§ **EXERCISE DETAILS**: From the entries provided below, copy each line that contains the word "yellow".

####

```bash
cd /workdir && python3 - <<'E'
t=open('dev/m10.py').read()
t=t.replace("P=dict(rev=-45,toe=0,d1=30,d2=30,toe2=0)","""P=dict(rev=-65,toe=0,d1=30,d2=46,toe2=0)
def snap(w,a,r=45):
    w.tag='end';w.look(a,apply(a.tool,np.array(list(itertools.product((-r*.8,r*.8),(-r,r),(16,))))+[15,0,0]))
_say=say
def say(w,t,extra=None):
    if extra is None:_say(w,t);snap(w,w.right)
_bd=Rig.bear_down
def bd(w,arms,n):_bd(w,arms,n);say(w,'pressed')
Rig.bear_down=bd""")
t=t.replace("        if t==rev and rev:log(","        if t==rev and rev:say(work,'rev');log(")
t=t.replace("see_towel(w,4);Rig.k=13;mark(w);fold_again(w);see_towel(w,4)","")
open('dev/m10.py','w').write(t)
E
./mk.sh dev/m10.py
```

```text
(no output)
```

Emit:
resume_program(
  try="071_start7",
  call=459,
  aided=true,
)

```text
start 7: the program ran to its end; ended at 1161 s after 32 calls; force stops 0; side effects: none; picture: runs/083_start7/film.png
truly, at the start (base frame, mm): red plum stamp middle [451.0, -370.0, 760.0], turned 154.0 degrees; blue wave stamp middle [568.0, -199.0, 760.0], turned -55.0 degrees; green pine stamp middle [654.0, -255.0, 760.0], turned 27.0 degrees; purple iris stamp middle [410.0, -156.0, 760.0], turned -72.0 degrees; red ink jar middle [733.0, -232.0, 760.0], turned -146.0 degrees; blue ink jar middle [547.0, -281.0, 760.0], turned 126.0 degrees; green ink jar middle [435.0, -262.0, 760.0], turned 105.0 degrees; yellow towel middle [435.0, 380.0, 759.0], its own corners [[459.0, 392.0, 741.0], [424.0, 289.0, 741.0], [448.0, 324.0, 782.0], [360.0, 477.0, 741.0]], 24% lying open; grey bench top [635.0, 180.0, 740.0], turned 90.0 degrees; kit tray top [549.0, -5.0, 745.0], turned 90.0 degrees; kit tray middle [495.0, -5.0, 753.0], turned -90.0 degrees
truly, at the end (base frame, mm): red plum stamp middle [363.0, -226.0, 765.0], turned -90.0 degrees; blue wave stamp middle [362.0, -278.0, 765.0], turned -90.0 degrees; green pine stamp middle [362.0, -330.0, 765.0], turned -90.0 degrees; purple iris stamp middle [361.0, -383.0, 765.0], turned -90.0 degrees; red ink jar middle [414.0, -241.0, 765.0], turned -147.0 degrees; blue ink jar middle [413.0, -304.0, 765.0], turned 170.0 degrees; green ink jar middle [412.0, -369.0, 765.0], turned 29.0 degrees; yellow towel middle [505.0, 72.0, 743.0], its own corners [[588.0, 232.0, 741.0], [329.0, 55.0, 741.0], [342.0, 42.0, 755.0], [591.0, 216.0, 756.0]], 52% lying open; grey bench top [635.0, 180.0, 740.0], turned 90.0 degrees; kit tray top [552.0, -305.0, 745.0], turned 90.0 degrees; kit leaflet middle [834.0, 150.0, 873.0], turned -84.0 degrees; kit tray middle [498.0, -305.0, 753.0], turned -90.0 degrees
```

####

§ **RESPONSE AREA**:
truly, at the start (base frame, mm): red plum stamp middle [451.0, -370.0, 760.0], turned 154.0 degrees; blue wave stamp middle [568.0, -199.0, 760.0], turned -55.0 degrees; green pine stamp middle [654.0, -255.0, 760.0], turned 27.0 degrees; purple iris stamp middle [410.0, -156.0, 760.0], turned -72.0 degrees; red ink jar middle [733.0, -232.0, 760.0], turned -146.0 degrees; blue ink jar middle [547.0, -281.0, 760.0], turned 126.0 degrees; green ink jar middle [435.0, -262.0, 760.0], turned 105.0 degrees; yellow towel middle [435.0, 380.0, 759.0], its own corners [[459.0, 392.0, 741.0], [424.0, 289.0, 741.0], [448.0, 324.0, 782.0], [360.0, 477.0, 741.0]], 24% lying open; grey bench top [635.0, 180.0, 740.0], turned 90.0 degrees; kit tray top [549.0, -5.0, 745.0], turned 90.0 degrees; kit tray middle [495.0, -5.0, 753.0], turned -90.0 degrees
truly, at the end (base frame, mm): red plum stamp middle [363.0, -226.0, 765.0], turned -90.0 degrees; blue wave stamp middle [362.0, -278.0, 765.0], turned -90.0 degrees; green pine stamp middle [362.0, -330.0, 765.0], turned -90.0 degrees; purple iris stamp middle [361.0, -383.0, 765.0], turned -90.0 degrees; red ink jar middle [414.0, -241.0, 765.0], turned -147.0 degrees; blue ink jar middle [413.0, -304.0, 765.0], turned 170.0 degrees; green ink jar middle [412.0, -369.0, 765.0], turned 29.0 degrees; yellow towel middle [505.0, 72.0, 743.0], its own corners [[588.0, 232.0, 741.0], [329.0, 55.0, 741.0], [342.0, 42.0, 755.0], [591.0, 216.0, 756.0]], 52% lying open; grey bench top [635.0, 180.0, 740.0], turned 90.0 degrees; kit tray top [552.0, -305.0, 745.0], turned 90.0 degrees; kit leaflet middle [834.0, 150.0, 873.0], turned -84.0 degrees; kit tray middle [498.0, -305.0, 753.0], turned -90.0 degrees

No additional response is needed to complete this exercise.